Marco A. Pérez: El nuevo tratado comercial y la compra de medicinas en EUA

Marco Pérez Valtier

Marco Pérez ValtierFuente: Félix Vásquez

Hace algunos días, el presidente de los Estados Unidos de Norteamérica, Donald Trump, firmó un decreto que ordena dar prioridad, en las compras gubernamentales, a medicinas e insumos médicos producidos o fabricados en los Estados Unidos, como secuela natural después de invocar la Ley de Producción de Defensa, con lo cual obligó a empresas norteamericanas, como la General Motors, a producir respiradores, insumo médico necesario para atender la emergencia médica del Coronavirus.

El decreto obliga a las agencias del gobierno estadounidense a que compren todos los medicamentos esenciales que necesiten, de empresas norteamericanas, dijo el presidente Trump durante un discurso en Ohio.

La orden ejecutiva también eliminará barreras regulatorias innecesarias para la producción farmacéutica y respaldará los procesos de fabricación avanzados que mantendrán bajos los precios de los medicamentos, ya que mediante otro decreto anterior, facultaba al gobierno a pagar precios internacionales en medicamentos, si los precios domésticos eran superiores, situación que había sido mal recibida por la industria farmacéutica.

De hecho, la política de “Buy América” la ha utilizado anteriormente el gobierno norteamericano como “slogan”, pero ahora lo hace de manera legal, haciendo uso de las amplias facultades que tiene el gobierno, que le permiten dejar a un lado los compromisos de libre comercio negociados en el Tratado.

Esta orden ejecutiva es contradictoria a los principios rectores del libre comercio, pues limita legalmente, a las Agencias Gubernamentales Estadounidenses, a adquirir estas mercancías e insumos del exterior, incluyendo a países con los que se tengan Tratados de Libre Comercio, a pesar de que puedan ser adquiridas a precios más accesibles o con mejores condiciones comerciales, contrario a los postulados del libre comercio.

Como vemos, esta es una prueba más de que seguimos intercambiando oro por espejitos, ya que mientras en nuestro país, los Tratados Comerciales tienen rango constitucional, (siendo Ley Suprema) en los Estados Unidos son de inferior jerarquía legal a Decretos Presidenciales y a Leyes como la de Seguridad Nacional, la cual invocó el Presidente Trump cuando impuso aranceles a las importaciones de Aluminio y de Acero, e incluso amenazó con incluir en esa Ley a las importaciones de autos y de camiones ligeros.

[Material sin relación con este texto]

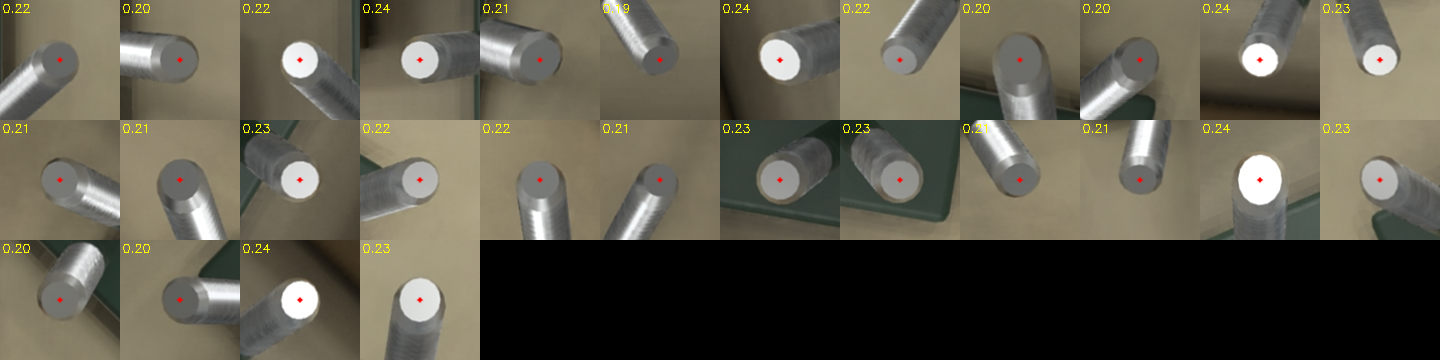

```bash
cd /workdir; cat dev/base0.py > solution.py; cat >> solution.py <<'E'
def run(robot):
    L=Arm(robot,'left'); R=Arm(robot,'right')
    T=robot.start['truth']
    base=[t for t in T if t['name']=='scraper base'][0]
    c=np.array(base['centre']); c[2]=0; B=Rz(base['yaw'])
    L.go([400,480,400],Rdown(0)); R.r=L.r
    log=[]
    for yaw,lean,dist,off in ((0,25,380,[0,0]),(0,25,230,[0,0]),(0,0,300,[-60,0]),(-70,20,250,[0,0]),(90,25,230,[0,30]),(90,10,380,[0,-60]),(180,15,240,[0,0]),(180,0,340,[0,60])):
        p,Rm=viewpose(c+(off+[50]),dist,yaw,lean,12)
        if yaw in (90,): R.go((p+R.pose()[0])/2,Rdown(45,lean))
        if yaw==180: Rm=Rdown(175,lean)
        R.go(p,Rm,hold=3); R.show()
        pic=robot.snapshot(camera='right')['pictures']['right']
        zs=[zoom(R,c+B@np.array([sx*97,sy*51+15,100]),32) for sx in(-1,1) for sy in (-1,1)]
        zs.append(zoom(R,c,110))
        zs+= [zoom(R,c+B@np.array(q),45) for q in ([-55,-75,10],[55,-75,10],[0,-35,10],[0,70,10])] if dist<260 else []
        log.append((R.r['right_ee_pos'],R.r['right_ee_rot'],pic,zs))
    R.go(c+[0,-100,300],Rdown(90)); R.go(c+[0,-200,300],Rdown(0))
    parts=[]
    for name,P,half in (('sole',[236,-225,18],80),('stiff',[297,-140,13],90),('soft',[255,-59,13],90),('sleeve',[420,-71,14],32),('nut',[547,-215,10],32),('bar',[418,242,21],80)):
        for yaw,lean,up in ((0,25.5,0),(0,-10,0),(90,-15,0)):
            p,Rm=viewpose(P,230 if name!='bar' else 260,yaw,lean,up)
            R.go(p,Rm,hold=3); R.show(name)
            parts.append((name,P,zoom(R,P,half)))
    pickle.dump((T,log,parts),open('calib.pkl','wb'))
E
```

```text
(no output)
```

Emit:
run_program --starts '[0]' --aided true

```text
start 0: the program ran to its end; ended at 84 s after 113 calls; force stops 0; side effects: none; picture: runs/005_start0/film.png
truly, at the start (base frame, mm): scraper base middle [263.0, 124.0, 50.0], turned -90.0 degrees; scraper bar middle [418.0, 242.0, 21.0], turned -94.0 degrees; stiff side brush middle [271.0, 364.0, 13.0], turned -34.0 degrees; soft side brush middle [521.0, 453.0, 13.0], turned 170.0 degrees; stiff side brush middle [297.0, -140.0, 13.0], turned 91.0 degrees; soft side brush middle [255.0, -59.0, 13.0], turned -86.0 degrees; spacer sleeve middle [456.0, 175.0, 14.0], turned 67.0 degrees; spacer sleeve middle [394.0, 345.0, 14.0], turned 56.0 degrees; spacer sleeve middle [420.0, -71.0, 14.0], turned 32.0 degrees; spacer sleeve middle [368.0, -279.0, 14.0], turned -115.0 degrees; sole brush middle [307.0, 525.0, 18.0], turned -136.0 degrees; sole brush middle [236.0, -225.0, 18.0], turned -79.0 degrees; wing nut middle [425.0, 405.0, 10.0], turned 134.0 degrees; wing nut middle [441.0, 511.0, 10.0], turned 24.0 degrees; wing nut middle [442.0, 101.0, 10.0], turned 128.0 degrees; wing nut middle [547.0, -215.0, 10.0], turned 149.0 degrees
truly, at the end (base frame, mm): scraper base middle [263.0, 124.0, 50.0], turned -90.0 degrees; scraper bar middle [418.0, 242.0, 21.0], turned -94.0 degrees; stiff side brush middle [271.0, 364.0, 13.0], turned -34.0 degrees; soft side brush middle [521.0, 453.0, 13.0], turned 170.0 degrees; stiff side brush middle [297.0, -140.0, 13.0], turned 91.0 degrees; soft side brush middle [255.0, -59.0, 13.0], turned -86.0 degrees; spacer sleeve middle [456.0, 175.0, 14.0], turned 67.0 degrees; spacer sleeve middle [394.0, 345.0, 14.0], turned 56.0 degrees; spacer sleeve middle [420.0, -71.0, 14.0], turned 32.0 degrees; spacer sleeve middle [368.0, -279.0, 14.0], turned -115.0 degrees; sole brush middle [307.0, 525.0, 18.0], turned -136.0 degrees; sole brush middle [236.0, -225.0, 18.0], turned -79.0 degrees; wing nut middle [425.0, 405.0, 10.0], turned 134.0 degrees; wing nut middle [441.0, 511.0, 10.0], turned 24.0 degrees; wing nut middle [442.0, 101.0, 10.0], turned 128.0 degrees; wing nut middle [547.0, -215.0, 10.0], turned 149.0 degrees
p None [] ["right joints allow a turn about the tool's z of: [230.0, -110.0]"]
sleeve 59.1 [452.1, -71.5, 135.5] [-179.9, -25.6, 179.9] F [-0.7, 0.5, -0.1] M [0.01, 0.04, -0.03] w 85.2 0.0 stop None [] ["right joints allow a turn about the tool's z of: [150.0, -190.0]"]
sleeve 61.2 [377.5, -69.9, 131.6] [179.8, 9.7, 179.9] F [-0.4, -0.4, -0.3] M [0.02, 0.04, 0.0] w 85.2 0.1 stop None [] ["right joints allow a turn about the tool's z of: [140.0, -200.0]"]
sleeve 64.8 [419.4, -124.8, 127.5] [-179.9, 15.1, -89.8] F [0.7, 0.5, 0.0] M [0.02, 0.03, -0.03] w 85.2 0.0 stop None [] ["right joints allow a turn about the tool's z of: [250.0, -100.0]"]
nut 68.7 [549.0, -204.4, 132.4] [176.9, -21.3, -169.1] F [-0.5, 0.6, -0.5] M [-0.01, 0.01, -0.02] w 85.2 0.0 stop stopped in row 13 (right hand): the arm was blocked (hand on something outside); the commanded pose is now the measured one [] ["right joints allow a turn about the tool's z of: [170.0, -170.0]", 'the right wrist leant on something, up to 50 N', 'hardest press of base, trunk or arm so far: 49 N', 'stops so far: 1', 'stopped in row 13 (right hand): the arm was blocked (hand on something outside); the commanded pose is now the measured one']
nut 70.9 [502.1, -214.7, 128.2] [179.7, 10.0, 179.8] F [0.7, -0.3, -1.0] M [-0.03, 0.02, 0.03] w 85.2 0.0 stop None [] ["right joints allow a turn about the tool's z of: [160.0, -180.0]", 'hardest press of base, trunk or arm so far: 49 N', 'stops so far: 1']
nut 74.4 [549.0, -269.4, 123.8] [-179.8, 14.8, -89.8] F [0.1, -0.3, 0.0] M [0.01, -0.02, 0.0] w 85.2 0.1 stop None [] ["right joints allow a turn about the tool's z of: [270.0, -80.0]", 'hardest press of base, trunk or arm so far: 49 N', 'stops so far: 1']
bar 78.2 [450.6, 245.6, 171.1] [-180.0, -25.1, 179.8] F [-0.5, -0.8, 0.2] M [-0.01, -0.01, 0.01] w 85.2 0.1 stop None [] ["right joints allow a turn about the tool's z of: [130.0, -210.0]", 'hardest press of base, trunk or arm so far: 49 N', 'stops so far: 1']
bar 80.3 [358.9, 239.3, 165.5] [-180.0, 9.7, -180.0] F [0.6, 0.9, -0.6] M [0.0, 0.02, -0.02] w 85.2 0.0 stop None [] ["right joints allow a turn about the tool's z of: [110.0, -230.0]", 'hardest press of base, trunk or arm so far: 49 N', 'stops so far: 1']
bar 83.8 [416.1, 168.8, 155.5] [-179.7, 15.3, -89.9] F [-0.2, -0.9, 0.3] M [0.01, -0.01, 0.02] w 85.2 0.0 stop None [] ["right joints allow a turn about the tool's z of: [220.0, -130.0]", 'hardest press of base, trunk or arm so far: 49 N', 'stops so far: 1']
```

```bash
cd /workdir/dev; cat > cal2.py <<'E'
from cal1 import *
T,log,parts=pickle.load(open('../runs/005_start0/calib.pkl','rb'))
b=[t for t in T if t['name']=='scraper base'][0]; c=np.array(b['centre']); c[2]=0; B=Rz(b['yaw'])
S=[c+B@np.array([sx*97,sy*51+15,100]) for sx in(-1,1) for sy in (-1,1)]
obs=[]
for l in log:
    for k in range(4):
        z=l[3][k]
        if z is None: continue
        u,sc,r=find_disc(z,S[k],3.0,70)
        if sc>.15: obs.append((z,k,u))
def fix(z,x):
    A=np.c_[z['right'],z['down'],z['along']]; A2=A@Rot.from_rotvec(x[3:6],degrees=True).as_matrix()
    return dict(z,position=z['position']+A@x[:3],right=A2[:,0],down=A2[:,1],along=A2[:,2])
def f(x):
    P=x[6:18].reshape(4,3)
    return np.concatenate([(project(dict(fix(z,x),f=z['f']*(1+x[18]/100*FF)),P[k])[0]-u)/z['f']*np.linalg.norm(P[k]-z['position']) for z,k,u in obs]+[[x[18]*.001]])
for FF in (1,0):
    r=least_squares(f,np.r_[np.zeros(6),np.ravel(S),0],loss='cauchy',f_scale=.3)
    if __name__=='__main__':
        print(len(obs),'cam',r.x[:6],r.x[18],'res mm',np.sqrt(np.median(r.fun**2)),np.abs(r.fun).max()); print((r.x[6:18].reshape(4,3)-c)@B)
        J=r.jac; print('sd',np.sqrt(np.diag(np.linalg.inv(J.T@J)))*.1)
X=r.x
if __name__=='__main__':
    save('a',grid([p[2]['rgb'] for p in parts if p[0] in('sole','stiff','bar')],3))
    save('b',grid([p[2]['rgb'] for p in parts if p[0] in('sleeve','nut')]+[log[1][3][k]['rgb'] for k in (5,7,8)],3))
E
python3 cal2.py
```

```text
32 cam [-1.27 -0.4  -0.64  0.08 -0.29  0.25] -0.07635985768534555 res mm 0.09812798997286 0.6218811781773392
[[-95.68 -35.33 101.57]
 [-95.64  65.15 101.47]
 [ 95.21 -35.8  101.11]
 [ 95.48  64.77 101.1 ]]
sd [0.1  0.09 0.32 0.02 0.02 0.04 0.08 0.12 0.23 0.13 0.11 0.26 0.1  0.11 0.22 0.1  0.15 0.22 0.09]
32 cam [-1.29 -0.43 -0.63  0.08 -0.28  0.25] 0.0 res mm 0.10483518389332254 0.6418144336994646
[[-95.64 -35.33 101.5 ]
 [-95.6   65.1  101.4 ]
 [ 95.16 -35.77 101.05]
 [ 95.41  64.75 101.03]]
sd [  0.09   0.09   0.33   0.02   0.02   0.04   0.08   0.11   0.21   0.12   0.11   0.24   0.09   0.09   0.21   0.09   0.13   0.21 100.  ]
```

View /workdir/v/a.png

La verdad, los Estados Unidos siempre han tenido una forma muy autónoma de actuar, ignorando incluso fallos de Paneles Internacionales, como el relacionado con las restricciones a las compras de atún mexicano, bajo el argumento de que muchos delfines eran capturados junto con el atún, pero a pesar de que la razón se le otorgó a México, el embargo nunca fue levantado.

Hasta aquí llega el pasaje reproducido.